Ipswich in WWI

Published: 14 February 2024

By Thomas Franklin Waters for the Ipswich Historical Society
via the Historic Ipswich On the Massachusetts North Shore website

welcome-home-may-17-19171

Welcome Home Day May 17, 1919

Chronicles of Ipswich in the War 1917-1918

A largely attended ”Military Mass Meeting” was held in the Ipswich Town Hall on Friday evening, March 30th, 1917. Sergeant Myers of the Regular Army, Major Thomas Walsh, Sergeant Hammond of Co. H, 8th Mass. Regiment, Lieut. McDade and others made patriotic addresses, advocating preparedness for the war that seemed inevitable, and urged the young men to enlist in the Home Guard.

On April 4, 1917, the Senate of the United States voted, 82 to 6, that a state of war existed between Germany and the United States, and the House of Representatives passed a similar vote on April 6, 373 to 50. The President signed the Declaration of War immediately. By the middle of April, the young men were enlisting rapidly. The Ipswich Protective Volunteers, a company organized for local protection, numbered by May, and weekly drills in the Town Hall were conducted.

A public meeting was held to organize a local branch of the Red Cross. The First Liberty Loan was opened for popular subscription in May 1917, the Government called for $2,000,000,000 to be raised, with interest at 3 1/2 percent, exempt from all taxation except estate or inheritance taxes, and exchangeable for any subsequent issue at a higher rate. The Ipswich apportionment was $120,000.

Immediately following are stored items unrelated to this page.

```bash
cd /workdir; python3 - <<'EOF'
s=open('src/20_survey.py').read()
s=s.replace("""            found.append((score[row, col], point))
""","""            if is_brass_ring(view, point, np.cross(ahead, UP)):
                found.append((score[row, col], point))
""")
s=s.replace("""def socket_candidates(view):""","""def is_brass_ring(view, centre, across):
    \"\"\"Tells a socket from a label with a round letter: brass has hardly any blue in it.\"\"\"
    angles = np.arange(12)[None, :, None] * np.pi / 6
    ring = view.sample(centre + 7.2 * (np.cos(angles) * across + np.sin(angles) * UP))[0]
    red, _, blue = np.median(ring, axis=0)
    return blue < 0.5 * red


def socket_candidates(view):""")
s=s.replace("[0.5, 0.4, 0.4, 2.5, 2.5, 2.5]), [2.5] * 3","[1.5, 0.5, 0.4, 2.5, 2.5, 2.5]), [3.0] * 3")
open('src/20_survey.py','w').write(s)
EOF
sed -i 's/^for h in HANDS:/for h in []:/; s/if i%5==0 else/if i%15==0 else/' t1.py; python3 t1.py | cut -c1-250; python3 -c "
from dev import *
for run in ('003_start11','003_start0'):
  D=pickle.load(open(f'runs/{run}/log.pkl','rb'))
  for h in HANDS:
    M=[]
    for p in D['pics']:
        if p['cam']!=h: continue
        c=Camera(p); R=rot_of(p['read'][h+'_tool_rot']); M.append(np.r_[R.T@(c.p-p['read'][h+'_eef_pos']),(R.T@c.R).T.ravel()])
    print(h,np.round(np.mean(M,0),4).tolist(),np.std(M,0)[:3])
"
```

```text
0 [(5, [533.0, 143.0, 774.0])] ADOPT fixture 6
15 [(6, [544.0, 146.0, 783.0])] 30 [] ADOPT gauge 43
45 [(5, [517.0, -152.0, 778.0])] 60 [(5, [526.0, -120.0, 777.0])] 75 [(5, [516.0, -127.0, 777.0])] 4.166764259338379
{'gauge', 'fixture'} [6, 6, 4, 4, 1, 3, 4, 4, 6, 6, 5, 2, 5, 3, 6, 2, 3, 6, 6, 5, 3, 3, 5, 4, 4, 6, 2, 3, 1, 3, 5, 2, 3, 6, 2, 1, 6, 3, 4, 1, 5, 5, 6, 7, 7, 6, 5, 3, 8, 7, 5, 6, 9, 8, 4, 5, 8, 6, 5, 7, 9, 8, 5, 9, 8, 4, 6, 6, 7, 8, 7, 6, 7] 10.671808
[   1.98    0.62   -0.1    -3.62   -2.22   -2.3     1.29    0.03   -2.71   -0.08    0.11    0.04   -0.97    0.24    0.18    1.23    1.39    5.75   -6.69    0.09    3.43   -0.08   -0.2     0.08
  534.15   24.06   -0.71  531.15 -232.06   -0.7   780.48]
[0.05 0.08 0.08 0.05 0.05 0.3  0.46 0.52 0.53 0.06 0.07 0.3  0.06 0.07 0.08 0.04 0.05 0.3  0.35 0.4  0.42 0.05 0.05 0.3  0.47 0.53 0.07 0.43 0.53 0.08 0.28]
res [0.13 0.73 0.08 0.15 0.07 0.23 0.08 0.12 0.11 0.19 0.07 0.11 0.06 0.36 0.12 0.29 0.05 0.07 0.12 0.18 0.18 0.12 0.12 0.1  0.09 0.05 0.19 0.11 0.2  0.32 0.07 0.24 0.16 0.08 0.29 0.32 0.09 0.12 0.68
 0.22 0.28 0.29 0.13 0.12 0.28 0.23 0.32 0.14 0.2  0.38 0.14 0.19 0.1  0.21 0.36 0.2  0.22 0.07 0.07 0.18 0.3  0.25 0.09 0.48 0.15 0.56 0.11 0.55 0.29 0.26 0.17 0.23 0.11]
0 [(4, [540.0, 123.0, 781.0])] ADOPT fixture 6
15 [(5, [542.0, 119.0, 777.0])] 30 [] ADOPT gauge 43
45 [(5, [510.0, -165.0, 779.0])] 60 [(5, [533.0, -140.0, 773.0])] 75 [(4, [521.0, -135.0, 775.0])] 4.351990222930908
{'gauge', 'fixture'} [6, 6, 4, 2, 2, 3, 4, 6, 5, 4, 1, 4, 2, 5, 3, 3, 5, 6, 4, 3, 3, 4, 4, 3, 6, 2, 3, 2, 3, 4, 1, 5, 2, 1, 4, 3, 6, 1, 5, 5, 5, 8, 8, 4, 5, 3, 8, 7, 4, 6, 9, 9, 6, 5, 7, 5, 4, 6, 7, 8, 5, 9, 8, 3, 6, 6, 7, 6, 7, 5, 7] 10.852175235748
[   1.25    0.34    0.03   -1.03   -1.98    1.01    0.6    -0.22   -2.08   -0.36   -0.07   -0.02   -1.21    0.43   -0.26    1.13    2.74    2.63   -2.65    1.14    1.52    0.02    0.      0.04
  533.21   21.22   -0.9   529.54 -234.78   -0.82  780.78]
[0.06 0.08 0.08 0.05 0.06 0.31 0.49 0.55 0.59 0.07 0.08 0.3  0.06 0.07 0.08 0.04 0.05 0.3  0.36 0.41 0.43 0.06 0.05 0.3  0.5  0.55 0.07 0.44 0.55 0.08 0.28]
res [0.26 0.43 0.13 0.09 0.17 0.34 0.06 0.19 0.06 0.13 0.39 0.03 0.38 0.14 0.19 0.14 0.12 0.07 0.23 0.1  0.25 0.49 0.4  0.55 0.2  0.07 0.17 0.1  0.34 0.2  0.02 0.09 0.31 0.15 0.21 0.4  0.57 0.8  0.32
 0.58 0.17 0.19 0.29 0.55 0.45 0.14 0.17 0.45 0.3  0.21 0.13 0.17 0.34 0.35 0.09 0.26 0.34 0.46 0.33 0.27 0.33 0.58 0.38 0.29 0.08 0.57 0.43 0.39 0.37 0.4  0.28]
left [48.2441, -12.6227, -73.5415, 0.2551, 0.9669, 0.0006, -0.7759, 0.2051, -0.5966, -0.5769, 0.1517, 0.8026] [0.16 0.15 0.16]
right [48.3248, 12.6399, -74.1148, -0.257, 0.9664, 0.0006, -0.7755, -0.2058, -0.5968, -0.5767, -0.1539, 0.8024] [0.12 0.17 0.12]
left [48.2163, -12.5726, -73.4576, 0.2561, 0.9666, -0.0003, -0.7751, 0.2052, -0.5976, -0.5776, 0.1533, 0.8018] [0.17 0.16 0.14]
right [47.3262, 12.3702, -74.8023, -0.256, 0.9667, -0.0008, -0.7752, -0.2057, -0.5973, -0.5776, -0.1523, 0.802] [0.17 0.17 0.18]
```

Registration Day, June 5, 1917

By the Federal Conscription Act, all males between the ages of twenty-one and thirty-one inclusive, resident in the United States, were obliged to register with the Registrars of Voters on Tuesday, the fifth day of June 1917. Whistles and bells were sounded a full minute in the morning to give notice of the great event. Promptly at seven o’clock, the registration began. 671 men registered of which 347 were aliens and 324 were native-born or naturalized, or had declared their intention to become citizens.

Off to War

As July drew to its close, the young men of Ipswich were slipping away to the various camps in different branches of the service. On the morning of Wednesday, July 25, 1917, when the Company II men took an early train for Lynnfield, many friends waved their adieus at the station.

With much ceremony and due solemnity, befitting an event of such momentous interest to a vast number of the young men of America, the draft numbers were drawn by lot at Washington, on July 20 and 21 of the significant figures. The Ipswich Chronicle of July 27, 1017, published the first 85 numbers that touched the Ipswich registrants. Ipswich was included in the 21st Draft District.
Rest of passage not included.